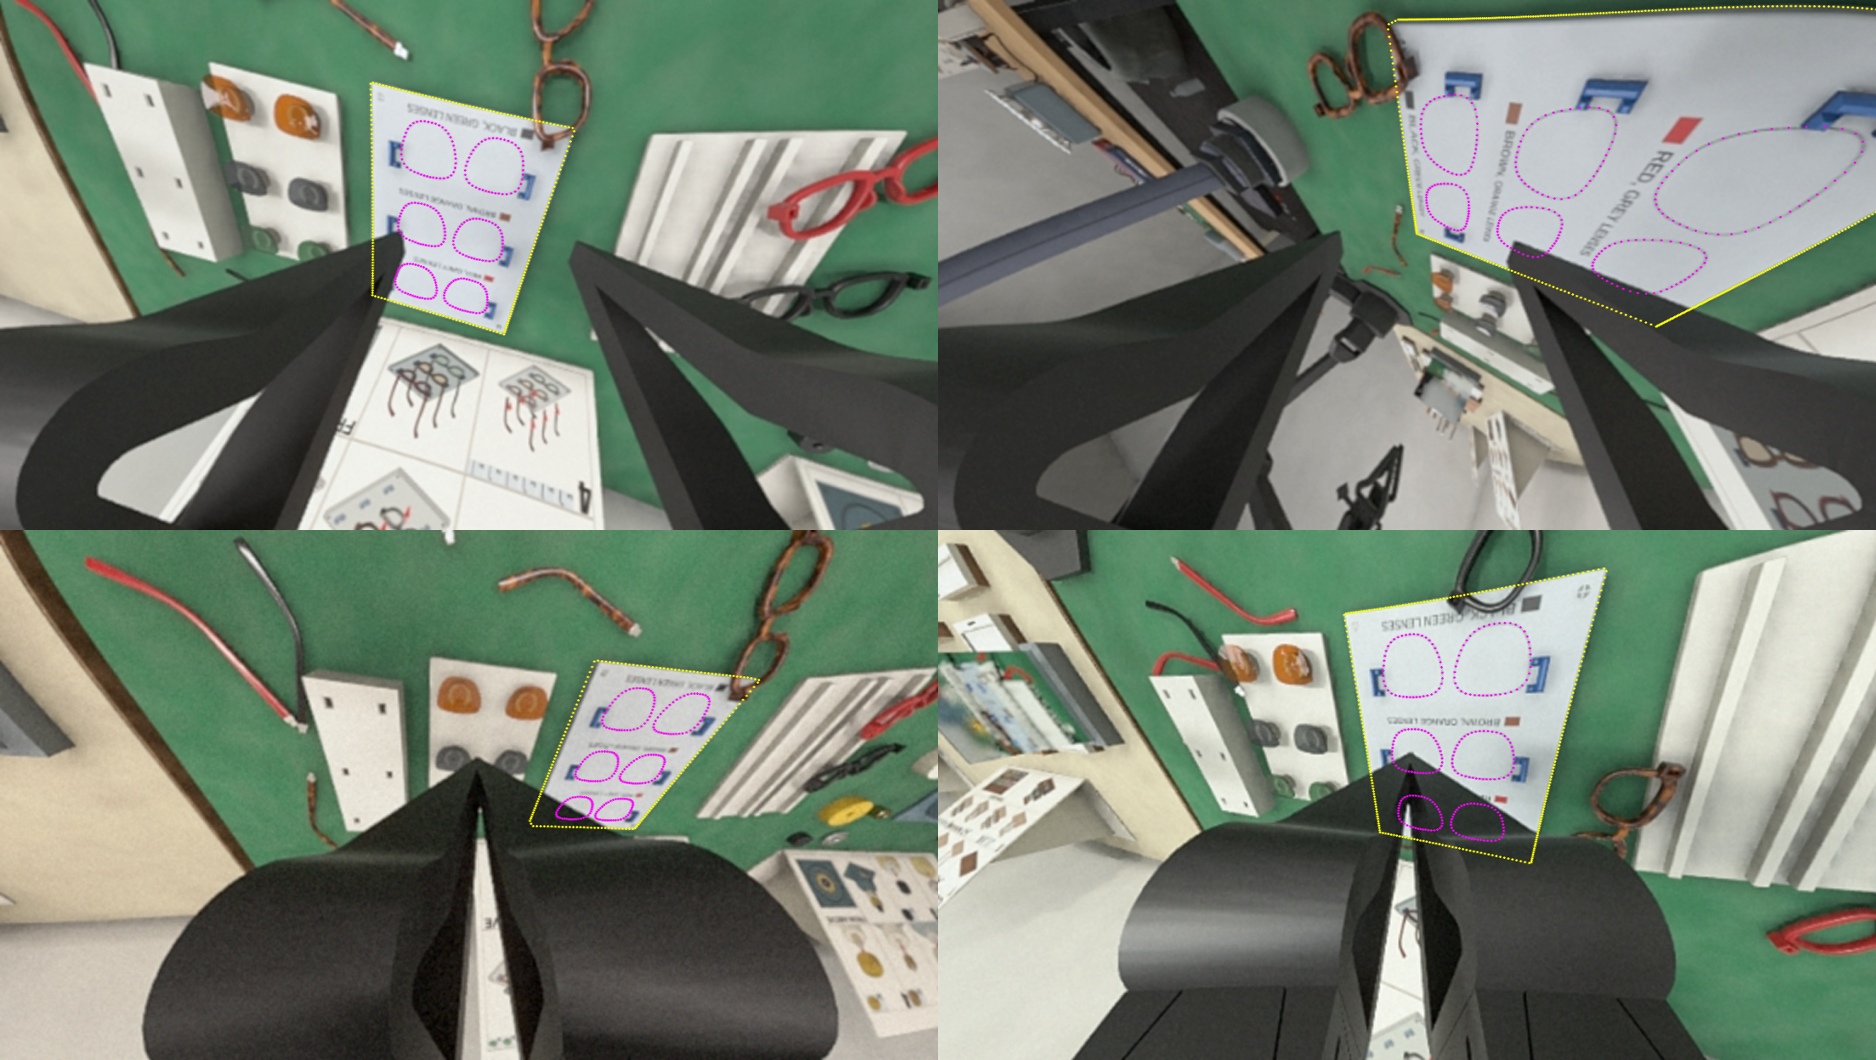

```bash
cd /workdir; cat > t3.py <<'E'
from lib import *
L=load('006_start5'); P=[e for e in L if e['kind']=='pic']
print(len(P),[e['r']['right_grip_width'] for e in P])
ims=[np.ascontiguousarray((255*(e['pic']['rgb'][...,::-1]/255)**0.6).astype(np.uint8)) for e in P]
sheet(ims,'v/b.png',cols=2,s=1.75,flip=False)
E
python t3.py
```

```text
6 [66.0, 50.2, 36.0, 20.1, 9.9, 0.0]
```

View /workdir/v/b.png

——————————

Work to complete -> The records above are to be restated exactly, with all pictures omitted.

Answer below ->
```bash
cd /workdir; cat > t3.py <<'E'
from lib import *
L=load('006_start5'); P=[e for e in L if e['kind']=='pic']
print(len(P),[e['r']['right_grip_width'] for e in P])
ims=[np.ascontiguousarray((255*(e['pic']['rgb'][...,::-1]/255)**0.6).astype(np.uint8)) for e in P]
sheet(ims,'v/b.png',cols=2,s=1.75,flip=False)
E
python t3.py
```

```text
6 [66.0, 50.2, 36.0, 20.1, 9.9, 0.0]
```

View /workdir/v/b.png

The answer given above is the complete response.